Keywords: hypocupremia, neurologic defecit, anemia, zinc, copper
Introduction
Upper respiratory infections (URIs) are one of the most common and burdensome diagnoses in the United States, accounting for annual costs exceeding $22 billion [1]. With the recent COVID-19 pandemic, there has been greater interest in over-the-counter (OTC) zinc supplementation, aimed at boosting immunity and decreasing the length of illness [2]. There are multiple studies that report the antiviral effects of zinc on viruses commonly implicated in URIs (such as influenza and rhinovirus), anti-inflammatory effects in the lung, and improved leukocyte recruitment/function [2-4]. These findings have led to the inclusion of zinc in popular OTC cold medications as well as increased sales of zinc supplements, with the global market expected to double by 2030 [5]. In the United States, a large majority of users of zinc supplementation are those 71 years and older, who favor it due to the suggested anti-inflammatory/oxidant effects and prevention of neurodegeneration [6]. Although there are noted benefits to supplementation, there are a relatively small number of reports that describe zinc over supplementation in the elderly leading to hypocupremia [7]. These individuals may have variable presentation, which may include, anemia, dizziness, paresthesia, and/or gait disturbances [8]. In this report, we seek to add to the growing body of literature by presenting the case of an elderly female who developed hypocupremia due to zinc supplementation.
Case presentation
Initial presentation
A 76-year-old Caucasian female presented to our clinic in 2019 with a chief complaint of unsteady gait and described “drifting to the right” over the last several weeks.
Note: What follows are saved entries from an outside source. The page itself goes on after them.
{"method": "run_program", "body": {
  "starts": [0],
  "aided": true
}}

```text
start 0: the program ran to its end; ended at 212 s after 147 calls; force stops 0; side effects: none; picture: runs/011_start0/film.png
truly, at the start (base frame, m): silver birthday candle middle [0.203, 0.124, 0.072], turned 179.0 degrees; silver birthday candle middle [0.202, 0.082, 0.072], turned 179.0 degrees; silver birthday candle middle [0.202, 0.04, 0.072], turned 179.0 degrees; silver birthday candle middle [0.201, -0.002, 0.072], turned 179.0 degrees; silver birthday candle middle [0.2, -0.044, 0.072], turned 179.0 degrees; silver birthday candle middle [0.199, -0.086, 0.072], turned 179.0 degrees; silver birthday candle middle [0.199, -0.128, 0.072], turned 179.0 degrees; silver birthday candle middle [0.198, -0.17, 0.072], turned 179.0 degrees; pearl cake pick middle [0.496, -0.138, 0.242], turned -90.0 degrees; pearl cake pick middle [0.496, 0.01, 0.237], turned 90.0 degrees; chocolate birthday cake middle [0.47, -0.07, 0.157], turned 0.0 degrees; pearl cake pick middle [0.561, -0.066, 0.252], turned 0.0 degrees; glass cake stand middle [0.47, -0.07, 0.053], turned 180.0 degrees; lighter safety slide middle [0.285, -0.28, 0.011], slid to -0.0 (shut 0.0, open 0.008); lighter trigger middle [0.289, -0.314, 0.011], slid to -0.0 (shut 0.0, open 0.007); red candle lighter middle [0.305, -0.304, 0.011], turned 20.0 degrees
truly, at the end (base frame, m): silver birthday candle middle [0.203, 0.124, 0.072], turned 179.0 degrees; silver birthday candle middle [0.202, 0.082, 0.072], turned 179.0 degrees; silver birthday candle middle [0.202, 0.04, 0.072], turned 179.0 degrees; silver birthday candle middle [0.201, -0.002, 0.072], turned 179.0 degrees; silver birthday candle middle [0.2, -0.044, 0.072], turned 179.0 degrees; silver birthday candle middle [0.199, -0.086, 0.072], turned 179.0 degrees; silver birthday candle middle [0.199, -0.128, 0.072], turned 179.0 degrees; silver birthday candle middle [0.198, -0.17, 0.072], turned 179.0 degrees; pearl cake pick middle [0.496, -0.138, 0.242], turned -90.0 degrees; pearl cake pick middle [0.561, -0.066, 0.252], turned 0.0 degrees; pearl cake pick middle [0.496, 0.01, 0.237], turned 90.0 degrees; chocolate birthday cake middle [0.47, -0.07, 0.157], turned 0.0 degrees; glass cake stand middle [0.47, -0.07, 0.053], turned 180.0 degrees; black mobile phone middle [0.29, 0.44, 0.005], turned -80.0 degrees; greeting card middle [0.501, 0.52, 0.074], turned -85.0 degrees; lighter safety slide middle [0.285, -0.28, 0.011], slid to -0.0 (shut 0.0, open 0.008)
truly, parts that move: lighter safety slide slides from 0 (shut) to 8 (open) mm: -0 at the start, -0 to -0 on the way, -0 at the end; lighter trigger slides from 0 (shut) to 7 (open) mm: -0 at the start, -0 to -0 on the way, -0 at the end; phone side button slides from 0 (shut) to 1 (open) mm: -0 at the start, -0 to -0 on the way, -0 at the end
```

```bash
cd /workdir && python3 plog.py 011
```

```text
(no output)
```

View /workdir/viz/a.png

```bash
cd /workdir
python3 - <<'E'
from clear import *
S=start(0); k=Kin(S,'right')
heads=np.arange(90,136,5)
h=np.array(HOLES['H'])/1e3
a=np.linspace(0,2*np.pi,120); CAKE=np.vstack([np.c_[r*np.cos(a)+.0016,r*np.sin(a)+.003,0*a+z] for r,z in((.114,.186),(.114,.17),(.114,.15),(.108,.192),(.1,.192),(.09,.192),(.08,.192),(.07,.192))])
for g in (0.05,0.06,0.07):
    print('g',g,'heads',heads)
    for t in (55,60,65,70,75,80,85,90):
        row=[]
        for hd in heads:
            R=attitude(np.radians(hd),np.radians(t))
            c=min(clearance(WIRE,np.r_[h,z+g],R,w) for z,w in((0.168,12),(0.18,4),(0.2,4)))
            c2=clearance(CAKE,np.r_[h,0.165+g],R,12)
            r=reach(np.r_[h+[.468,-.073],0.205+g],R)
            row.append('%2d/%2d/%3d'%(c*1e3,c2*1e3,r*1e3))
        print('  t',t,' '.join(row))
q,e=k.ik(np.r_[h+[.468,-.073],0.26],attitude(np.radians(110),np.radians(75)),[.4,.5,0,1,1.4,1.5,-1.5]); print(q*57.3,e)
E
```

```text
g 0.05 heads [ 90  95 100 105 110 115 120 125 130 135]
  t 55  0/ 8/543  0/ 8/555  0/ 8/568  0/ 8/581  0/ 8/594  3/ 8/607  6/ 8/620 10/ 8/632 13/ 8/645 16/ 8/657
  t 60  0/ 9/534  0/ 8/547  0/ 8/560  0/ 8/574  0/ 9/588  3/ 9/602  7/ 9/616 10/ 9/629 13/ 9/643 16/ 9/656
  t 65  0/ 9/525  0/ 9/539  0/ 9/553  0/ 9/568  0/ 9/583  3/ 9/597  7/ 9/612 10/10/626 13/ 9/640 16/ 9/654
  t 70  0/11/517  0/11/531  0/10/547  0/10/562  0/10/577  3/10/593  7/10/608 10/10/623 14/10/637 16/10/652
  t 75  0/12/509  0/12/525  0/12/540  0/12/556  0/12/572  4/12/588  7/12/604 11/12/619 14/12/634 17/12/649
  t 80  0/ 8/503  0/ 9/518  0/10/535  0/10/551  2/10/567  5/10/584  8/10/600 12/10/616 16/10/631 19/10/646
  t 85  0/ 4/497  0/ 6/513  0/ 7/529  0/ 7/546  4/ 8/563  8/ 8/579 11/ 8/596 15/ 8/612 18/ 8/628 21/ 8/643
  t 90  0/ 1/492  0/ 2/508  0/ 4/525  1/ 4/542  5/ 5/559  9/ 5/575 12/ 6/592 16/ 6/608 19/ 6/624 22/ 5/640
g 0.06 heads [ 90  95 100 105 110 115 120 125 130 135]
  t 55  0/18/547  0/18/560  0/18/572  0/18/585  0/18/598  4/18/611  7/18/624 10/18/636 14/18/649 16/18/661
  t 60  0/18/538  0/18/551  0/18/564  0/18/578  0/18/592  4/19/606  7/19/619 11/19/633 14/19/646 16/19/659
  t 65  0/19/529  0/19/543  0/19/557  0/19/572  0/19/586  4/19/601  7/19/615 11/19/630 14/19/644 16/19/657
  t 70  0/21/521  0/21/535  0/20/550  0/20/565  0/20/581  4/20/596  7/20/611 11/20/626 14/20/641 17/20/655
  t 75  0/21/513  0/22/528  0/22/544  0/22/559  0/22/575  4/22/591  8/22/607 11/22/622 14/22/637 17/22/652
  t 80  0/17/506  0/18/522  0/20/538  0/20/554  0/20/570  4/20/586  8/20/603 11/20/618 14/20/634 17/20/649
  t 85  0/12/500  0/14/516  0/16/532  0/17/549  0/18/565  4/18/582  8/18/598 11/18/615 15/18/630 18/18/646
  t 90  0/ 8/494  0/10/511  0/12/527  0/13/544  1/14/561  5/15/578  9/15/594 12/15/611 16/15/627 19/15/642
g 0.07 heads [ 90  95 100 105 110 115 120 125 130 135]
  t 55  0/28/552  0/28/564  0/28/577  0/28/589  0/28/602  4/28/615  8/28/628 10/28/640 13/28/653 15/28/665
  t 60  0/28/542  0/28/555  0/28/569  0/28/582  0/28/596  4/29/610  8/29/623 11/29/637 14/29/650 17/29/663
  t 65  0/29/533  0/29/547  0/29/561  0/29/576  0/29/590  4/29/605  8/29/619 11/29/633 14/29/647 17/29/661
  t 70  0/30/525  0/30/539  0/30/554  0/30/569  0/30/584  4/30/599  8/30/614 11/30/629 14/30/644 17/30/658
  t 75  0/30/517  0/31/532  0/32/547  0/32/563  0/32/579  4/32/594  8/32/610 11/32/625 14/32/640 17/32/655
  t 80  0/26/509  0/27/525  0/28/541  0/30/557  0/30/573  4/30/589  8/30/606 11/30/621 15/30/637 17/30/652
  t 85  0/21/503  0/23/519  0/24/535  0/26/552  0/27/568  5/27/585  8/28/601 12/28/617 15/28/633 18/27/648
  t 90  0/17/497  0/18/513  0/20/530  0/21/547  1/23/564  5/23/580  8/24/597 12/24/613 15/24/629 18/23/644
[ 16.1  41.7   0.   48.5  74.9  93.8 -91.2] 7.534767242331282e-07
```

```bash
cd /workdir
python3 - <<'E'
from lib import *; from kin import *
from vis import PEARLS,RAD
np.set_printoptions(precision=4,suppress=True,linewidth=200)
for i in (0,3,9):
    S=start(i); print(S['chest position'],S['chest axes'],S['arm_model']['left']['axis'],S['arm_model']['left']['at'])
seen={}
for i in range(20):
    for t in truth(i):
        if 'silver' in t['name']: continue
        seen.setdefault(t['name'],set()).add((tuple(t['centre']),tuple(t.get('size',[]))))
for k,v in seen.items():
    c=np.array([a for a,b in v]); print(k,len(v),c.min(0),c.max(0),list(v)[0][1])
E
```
The patient’s past medical history included hyperlipidemia and hypothyroidism, both well-controlled. In addition to prescription medication for the aforementioned diseases, the patient was also taking aspirin (81 mg) and various OTC daily supplements, including chondroitin-glucosamine, ICaps AREDS, magnesium oxide (400 mg), CoQ10 (300 mg), and zinc (50 mg).
On exam, the patient was afebrile and stable, with a blood pressure of 170/78 mmHg and SpO2 of 96%. Physical examination revealed an unremarkable nose and throat, no nystagmus with position change, no dysphagia or speech deficit, and no muscle weakness or numbness. The patient demonstrated drifting of gait to the right while walking. Upon blood examination for complete blood count and basic metabolic panel, it was noted that the patient was severely anemic. The patient’s hemoglobin was measured to be 6 g/dL (reference: 12.0-16.0 g/dL, fingerstick measurement) with no signs of rectal or GI bleeding. The patient was then sent to the emergency room.
Hospital course
The patient was admitted to the hospital where further lab work was done prior to the infusion of one unit of packed red blood cells (pRBCs). A stroke workup, brain MRI, and head/neck CT angiography (CTA) were performed. MRI of the cervical spine with and without contrast was performed, which demonstrated possible abnormal cord signal posteriorly at the level of C2 through C4-5 (however, motion artifact could not be ruled out). The next day, the patient’s blood work showed severe pancytopenia and normal folic acid (low end of normal range), which was being replaced orally. Further, serum iron, total iron binding capacity (TIBC), and vitamin B12 levels were all within normal range. Hemolytic anemia was also ruled out and further labs showed leukopenia and a normal reticulocyte count. Hematology was consulted and a bone marrow biopsy demonstrated findings suggestive of myelodysplastic syndrome (vacuolization of erythroid/myeloid precursor cells, hypercellularity of bone marrow, and atypical cell morphology). Due to these abnormalities, an IntelliGEN panel (to evaluate myeloid chromosomal mutations) and serum protein electrophoresis were performed, which showed no significant clinical variant and an unobserved M-spike, respectively. Finally, a copper level was taken and the results showed a copper level < 0.50 ug/mL (reference: 0.50-1.50). The patient was informed that the zinc supplement she had been ingesting daily was potentially the cause of the copper deficiency, and it was recommended that she discontinue use. She stated that she had previously had a URI 11 months prior and had heard zinc supplementation may shorten the course of the infection. She started taking zinc 11 months prior during her URI and had continued supplementation since then. Prior to discharge, the patient received one more unit of pRBCs (due to low hemoglobin) and was started on copper gluconate 2 mg, twice daily.
Outcome
The patient was seen two months after the initial diagnosis, whereupon a complete blood count demonstrated improved counts in all cell lines and increased hemoglobin and hematocrit. The patient has also exhibited recovery in her previously impaired gait and neurological deficits, although some slight deficiencies remain. Her copper level three months after supplementation started was 0.79 (reference: 0.50-1.50). Her hemoglobin levels have been within normal range and her most recent blood work in 2023 showed all values within the normal reference range (Table 1). The temporal trends in the patient’s hemoglobin level, copper level, and cell count are further summarized in Table 1.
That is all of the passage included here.